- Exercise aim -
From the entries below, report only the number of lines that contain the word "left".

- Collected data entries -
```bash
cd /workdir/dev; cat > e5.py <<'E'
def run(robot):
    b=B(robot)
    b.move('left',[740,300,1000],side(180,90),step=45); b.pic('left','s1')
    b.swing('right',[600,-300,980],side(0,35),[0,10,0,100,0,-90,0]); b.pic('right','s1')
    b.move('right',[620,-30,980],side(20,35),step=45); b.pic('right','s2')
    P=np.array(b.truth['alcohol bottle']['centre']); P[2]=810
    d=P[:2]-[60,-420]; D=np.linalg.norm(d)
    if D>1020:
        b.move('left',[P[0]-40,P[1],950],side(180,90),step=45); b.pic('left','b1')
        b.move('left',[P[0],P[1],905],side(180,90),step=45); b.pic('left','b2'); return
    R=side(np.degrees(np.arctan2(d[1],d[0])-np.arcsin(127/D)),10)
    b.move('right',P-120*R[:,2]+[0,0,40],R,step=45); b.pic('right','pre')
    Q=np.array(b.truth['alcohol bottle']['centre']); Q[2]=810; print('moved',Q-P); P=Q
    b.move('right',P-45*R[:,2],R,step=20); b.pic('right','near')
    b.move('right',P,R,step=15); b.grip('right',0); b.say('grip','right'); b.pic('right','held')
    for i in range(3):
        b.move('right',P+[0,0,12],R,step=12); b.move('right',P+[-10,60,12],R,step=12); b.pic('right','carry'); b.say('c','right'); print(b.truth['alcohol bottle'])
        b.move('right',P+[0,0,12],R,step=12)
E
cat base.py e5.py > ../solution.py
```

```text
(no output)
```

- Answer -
3